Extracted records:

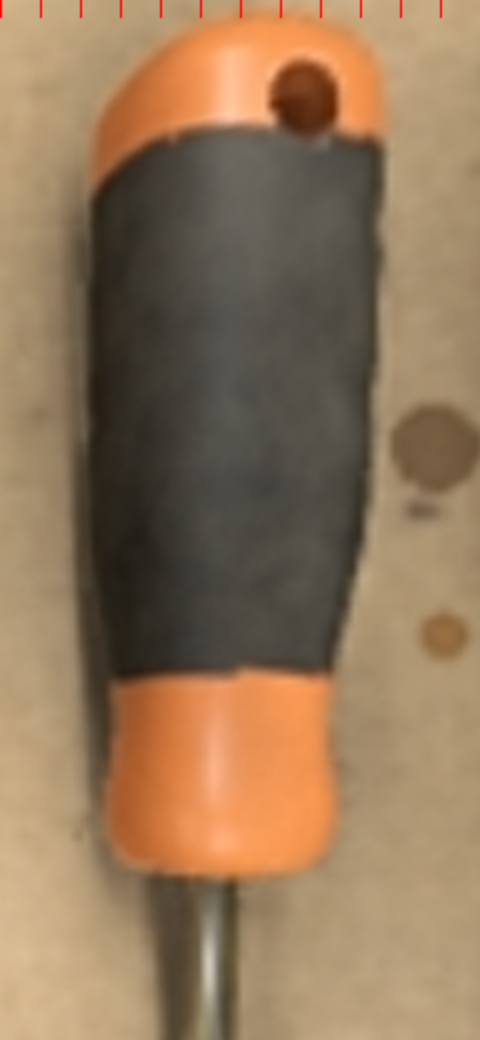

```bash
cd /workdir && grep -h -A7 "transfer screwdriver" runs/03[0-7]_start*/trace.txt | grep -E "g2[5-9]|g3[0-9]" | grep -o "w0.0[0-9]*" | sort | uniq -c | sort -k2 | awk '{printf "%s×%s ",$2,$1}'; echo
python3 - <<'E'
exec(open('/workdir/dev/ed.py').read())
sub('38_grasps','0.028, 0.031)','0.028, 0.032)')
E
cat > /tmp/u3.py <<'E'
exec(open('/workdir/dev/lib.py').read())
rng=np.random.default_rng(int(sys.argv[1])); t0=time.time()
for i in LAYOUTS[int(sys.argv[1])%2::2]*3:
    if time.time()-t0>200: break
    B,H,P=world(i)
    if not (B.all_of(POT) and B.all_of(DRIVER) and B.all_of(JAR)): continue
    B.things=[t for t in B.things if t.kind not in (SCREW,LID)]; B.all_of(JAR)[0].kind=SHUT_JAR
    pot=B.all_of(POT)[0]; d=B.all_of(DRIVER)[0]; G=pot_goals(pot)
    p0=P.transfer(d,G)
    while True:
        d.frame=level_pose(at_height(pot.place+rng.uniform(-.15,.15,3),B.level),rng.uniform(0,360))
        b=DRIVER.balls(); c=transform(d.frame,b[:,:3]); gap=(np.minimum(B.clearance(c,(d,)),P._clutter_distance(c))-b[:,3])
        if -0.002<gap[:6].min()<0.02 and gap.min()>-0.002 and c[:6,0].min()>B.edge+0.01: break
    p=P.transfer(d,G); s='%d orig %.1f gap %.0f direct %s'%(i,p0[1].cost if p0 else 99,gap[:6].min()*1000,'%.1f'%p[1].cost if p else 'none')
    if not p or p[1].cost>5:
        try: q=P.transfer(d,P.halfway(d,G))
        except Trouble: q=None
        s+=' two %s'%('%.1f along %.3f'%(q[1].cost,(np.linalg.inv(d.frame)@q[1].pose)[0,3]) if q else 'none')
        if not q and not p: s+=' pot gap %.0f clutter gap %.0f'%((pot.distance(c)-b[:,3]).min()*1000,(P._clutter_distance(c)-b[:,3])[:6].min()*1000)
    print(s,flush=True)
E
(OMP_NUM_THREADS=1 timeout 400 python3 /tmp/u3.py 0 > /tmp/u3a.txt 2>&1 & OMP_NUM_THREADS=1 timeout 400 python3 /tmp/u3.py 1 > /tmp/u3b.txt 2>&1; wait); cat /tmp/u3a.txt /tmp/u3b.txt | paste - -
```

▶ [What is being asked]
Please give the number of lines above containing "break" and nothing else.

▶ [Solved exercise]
2